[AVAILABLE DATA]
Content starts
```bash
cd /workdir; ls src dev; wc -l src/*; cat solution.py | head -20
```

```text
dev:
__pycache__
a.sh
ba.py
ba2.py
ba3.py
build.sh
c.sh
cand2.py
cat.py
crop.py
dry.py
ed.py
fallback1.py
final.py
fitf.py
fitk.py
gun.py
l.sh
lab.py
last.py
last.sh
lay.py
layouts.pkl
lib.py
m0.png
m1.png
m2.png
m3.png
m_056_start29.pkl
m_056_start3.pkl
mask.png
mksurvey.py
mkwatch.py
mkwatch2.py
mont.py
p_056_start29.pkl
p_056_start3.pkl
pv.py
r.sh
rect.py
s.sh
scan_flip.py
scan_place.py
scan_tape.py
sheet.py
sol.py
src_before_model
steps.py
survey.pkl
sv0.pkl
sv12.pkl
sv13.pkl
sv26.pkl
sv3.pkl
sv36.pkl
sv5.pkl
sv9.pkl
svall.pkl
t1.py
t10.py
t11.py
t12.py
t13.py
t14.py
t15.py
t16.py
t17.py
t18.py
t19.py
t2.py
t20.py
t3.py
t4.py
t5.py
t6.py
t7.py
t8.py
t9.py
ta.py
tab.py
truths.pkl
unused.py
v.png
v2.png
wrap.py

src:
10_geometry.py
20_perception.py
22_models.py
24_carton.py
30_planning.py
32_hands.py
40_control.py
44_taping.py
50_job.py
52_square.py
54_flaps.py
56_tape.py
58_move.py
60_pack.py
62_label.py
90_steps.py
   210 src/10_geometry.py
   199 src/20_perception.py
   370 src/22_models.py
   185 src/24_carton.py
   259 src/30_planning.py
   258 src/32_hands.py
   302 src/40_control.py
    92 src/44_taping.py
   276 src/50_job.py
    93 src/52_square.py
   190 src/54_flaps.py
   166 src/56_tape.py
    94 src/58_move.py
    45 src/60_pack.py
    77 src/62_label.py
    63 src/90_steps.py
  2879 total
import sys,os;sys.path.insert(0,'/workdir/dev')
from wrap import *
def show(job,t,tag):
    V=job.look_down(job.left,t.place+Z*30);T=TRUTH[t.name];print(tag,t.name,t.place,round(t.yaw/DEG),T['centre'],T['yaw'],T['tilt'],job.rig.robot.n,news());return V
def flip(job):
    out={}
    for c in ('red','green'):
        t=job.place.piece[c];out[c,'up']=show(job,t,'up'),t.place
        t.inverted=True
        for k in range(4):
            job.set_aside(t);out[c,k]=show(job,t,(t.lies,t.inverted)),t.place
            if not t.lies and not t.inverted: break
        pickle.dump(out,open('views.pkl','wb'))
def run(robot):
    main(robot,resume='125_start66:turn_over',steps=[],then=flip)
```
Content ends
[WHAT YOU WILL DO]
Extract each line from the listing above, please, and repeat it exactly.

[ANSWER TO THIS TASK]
```bash
cd /workdir; ls src dev; wc -l src/*; cat solution.py | head -20
```

```text
dev:
__pycache__
a.sh
ba.py
ba2.py
ba3.py
build.sh
c.sh
cand2.py
cat.py
crop.py
dry.py
ed.py
fallback1.py
final.py
fitf.py
fitk.py
gun.py
l.sh
lab.py
last.py
last.sh
lay.py
layouts.pkl
lib.py
m0.png
m1.png
m2.png
m3.png
m_056_start29.pkl
m_056_start3.pkl
mask.png
mksurvey.py
mkwatch.py
mkwatch2.py
mont.py
p_056_start29.pkl
p_056_start3.pkl
pv.py
r.sh
rect.py
s.sh
scan_flip.py
scan_place.py
scan_tape.py
sheet.py
sol.py
src_before_model
steps.py
survey.pkl
sv0.pkl
sv12.pkl
sv13.pkl
sv26.pkl
sv3.pkl
sv36.pkl
sv5.pkl
sv9.pkl
svall.pkl
t1.py
t10.py
t11.py
t12.py
t13.py
t14.py
t15.py
t16.py
t17.py
t18.py
t19.py
t2.py
t20.py
t3.py
t4.py
t5.py
t6.py
t7.py
t8.py
t9.py
ta.py
tab.py
truths.pkl
unused.py
v.png
v2.png
wrap.py

src:
10_geometry.py
20_perception.py
22_models.py
24_carton.py
30_planning.py
32_hands.py
40_control.py
44_taping.py
50_job.py
52_square.py
54_flaps.py
56_tape.py
58_move.py
60_pack.py
62_label.py
90_steps.py
   210 src/10_geometry.py
   199 src/20_perception.py
   370 src/22_models.py
   185 src/24_carton.py
   259 src/30_planning.py
   258 src/32_hands.py
   302 src/40_control.py
    92 src/44_taping.py
   276 src/50_job.py
    93 src/52_square.py
   190 src/54_flaps.py
   166 src/56_tape.py
    94 src/58_move.py
    45 src/60_pack.py
    77 src/62_label.py
    63 src/90_steps.py
  2879 total
import sys,os;sys.path.insert(0,'/workdir/dev')
from wrap import *
def show(job,t,tag):
    V=job.look_down(job.left,t.place+Z*30);T=TRUTH[t.name];print(tag,t.name,t.place,round(t.yaw/DEG),T['centre'],T['yaw'],T['tilt'],job.rig.robot.n,news());return V
def flip(job):
    out={}
    for c in ('red','green'):
        t=job.place.piece[c];out[c,'up']=show(job,t,'up'),t.place
        t.inverted=True
        for k in range(4):
            job.set_aside(t);out[c,k]=show(job,t,(t.lies,t.inverted)),t.place
            if not t.lies and not t.inverted: break
        pickle.dump(out,open('views.pkl','wb'))
def run(robot):
    main(robot,resume='125_start66:turn_over',steps=[],then=flip)
```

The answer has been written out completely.